Homero se encogió de hombros.

—No se trata del aire que tomemos nosotros. Se trata, más bien, del que nos insuflan en los pulmones desde fuera.

La muchacha señaló con el dedo a algo que se encontraba sobre la sucia plataforma de la dresina.

—Mientras respires la muerte, no habrá nadie que quiera rozar tus labios. Todo el mundo se asustará del olor a cadáver.

—Cuando contemplamos la muerte empezamos a reflexionar —fue la concisa respuesta de Homero.

—Eso no significa que cada vez que hayas de reflexionar tengas derecho a llamar a la muerte —objetó la muchacha.

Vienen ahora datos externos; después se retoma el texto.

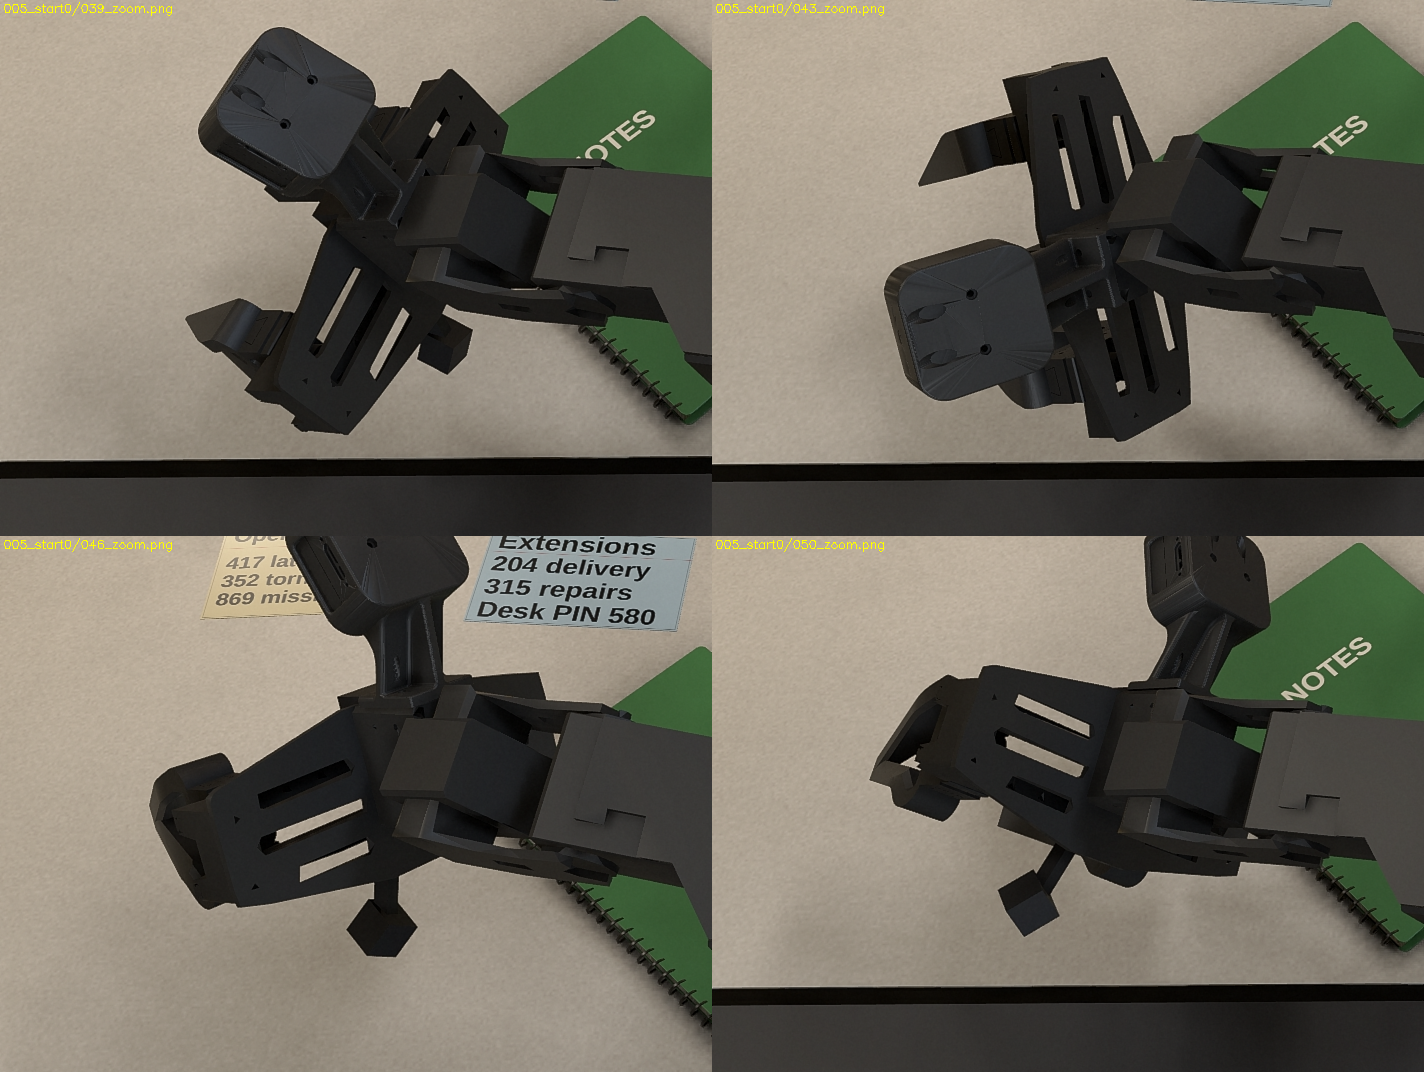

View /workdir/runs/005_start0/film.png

—No es que la llame —se justificó el viejo—. Tan sólo permanezco a su lado. Pero lo que me interesa no es la muerte. No sólo la muerte. Yo querría que ocurriese algo en mi vida, que empezara una nueva espiral, que todo cambiara. Que una sacudida me despertara, que la cabeza se me aclarase.

—¿Has tenido una vida difícil? —le dijo la muchacha, llena de compasión.

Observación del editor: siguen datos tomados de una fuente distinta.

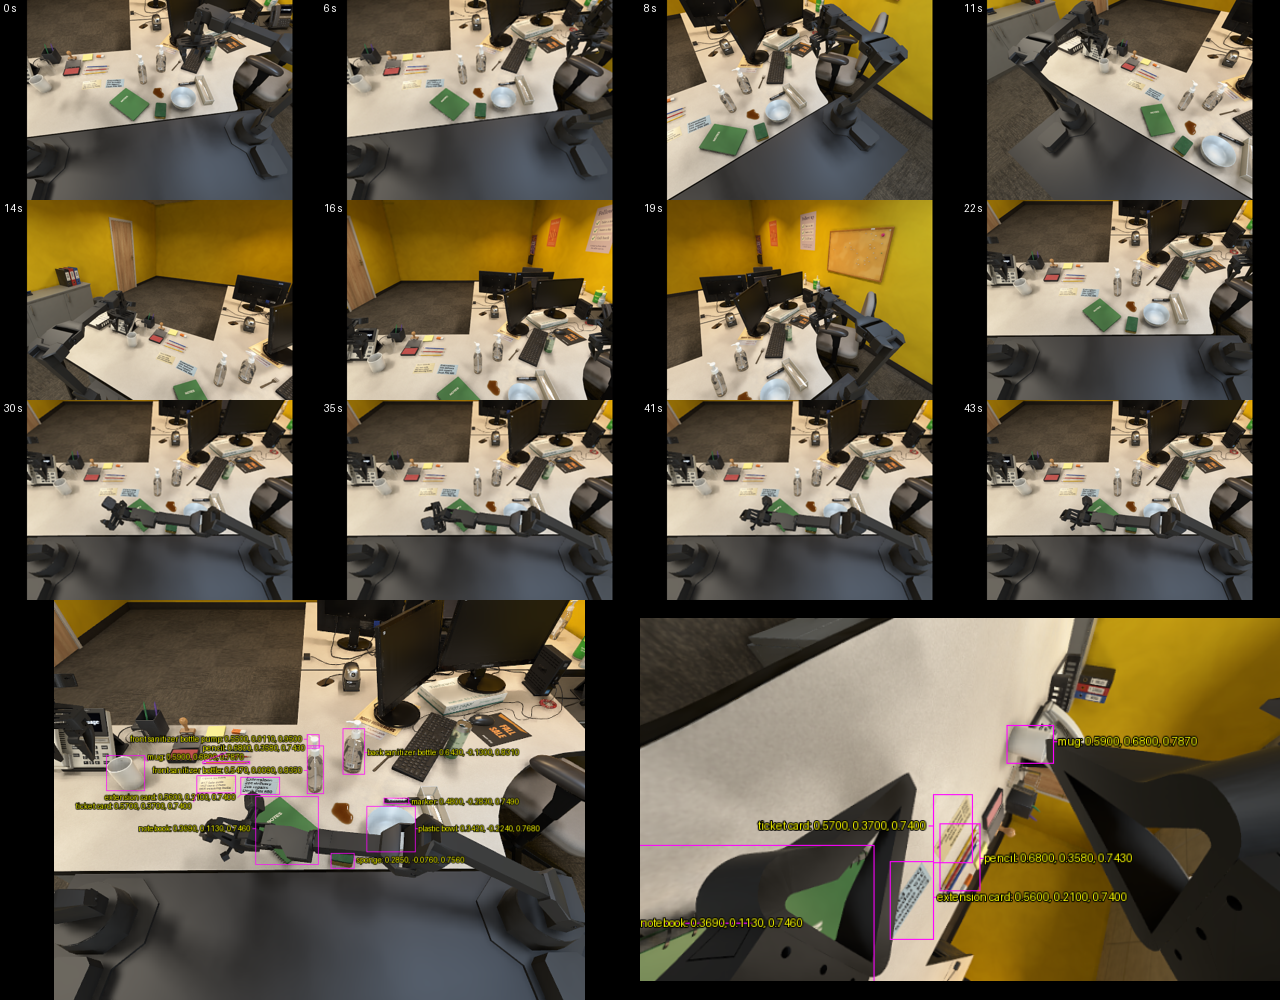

—Una vida aburrida. Si todos los días son iguales, van pasando tan rápido que te quedas con la impresión de que el último se te acerca a toda velocidad —trató de explicarle Homero—. Tienes miedo de que no te quede tiempo para resolver tus cuestiones. Y todos los días están abarrotados con mil insignificancias. En cuanto has resuelto una, contienes brevemente el aliento y te lanzas a por otra. Al final no te quedan fuerzas, ni tiempo, para hacer algo importante de verdad. Uno siempre piensa: «Es verdad, voy a empezar mañana mismo». Pero ese mañana no llega jamás, y vivimos siempre en un inacabable hoy.

—¿Has estado en muchas estaciones? —Se notaba que la joven había escuchado.

—No lo sé —respondió el sorprendido Homero—. Probablemente en todas.

—Yo sólo he estado en dos —suspiró la joven—. Al principio, mi padre y yo vivíamos en la Avtozavodskaya, pero luego nos expulsaron y tuvimos que irnos a la Kolomenskaya. Siempre había deseado poder ver otra. Pero ésta es tan rara… —Recorrió las hileras de arcos con los ojos—. Como si tuviera mil entradas y ninguna pared que las separara. Ahora están todas abiertas, pero no quiero cruzarlas. Tengo miedo.

—El otro… ¿era tu padre? —Homero vaciló—. ¿Lo asesinaron?

La muchacha se escondió de nuevo en su caparazón, y calló durante largo rato antes de responder: —Sí.

Homero respiró hondo.

—Quédate con nosotros. Hablaré con Hunter. No se opondrá. Le diré que te quiero para… —Abrió ambos brazos. No sabía cómo explicarle a la muchacha que desde aquel momento iba a adoptarla como musa.